Proposed NASA budget cuts SLS funding but increases most science and KSC development
Artist's rendering of NASA's planned Space Launch System rocket blasting off from Florida's Kennedy Space Center. Artwork courtesy of NASA.

Space Launch System artist rendering

Development of NASA’s next big rocket, the Space Launch System, would be delayed under the budget proposed Tuesday by President Barack Obama, bringing space exploration advocates are saying.

The president’s fiscal year 2017 federal budget calls for just over $19 billion for NASA, which is more than the president proposed last year but $260 million less than Congress actually provided for 2016.

While the budget shows distinct differences across the board in priorities held by the administration and Congress, the biggest difference and biggest hit comes with the SLS, which would see a drop in funding of nearly $700 million compared with the $2 billion Congress set aside for the program for this year.

The reductions for the SLS rocket are being decried by proponents of space exploration.

But much of the rest of the budget proposal is being hailed as strong for most of NASA’s science missions, technology and support for the space station and commercial space.

“The entire rest of the budget is actually up, and it’s up significantly,” said U.S. Rep. Alan Grayson of Orlando, a member of the House Science, Space and Technology Committee and a Democratic candidate for the U.S. Senate.

“It allows the agency to keep all its missions on track,” Grayson said. “That’s good. the agency constantly generates good science. I feel like NASA gives us good value for the money.”

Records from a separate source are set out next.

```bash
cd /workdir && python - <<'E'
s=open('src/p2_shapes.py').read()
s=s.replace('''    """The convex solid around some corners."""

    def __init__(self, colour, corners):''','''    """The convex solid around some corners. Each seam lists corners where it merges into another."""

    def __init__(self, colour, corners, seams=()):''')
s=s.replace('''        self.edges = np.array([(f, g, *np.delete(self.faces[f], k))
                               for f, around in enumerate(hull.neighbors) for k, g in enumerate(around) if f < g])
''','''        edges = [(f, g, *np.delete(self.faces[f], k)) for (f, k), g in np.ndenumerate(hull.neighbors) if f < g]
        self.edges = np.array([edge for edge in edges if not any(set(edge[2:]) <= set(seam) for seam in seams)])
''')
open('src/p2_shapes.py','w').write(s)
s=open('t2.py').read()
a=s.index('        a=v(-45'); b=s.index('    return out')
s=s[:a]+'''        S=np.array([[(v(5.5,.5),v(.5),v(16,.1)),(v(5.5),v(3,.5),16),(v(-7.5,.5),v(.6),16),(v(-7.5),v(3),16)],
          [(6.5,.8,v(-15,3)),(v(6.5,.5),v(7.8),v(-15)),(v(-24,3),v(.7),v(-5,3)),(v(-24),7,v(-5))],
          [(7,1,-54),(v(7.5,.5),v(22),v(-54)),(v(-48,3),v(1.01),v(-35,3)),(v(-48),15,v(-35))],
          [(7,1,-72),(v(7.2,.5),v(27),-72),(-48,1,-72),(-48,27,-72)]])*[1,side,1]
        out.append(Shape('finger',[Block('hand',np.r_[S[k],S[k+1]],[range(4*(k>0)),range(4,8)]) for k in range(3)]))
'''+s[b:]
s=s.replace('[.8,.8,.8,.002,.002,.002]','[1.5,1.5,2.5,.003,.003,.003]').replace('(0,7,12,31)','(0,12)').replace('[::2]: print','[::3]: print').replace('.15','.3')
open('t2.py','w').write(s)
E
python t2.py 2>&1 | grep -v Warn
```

U.S. Sen. Bill Nelson of Florida, a member of the Senate Commerce, Science and Transportation Committee, took to the Senate floor Tuesday to promote the NASA budget Tuesday, highlighting commercial space and the International Space Station.

“Even though the president’s request falls short in some areas, I think that the president’s request has been overcome with what we have done here in the Congress, with a substantial increase in this current fiscal year over and above last year and with the excitement of human spaceflight, again, within our grasp on American rockets as well as this excitement of defining and creating and manufacturing new technologies for spaceflight that will benefit us here on the face of the earth,” he said.

The SLS would be launched from Kennedy Space Center and would become NASA’s first human-rated rocket since the space shuttle was retired in 2011. It also would eventually become the most powerful rocket ever, once it is fully developed.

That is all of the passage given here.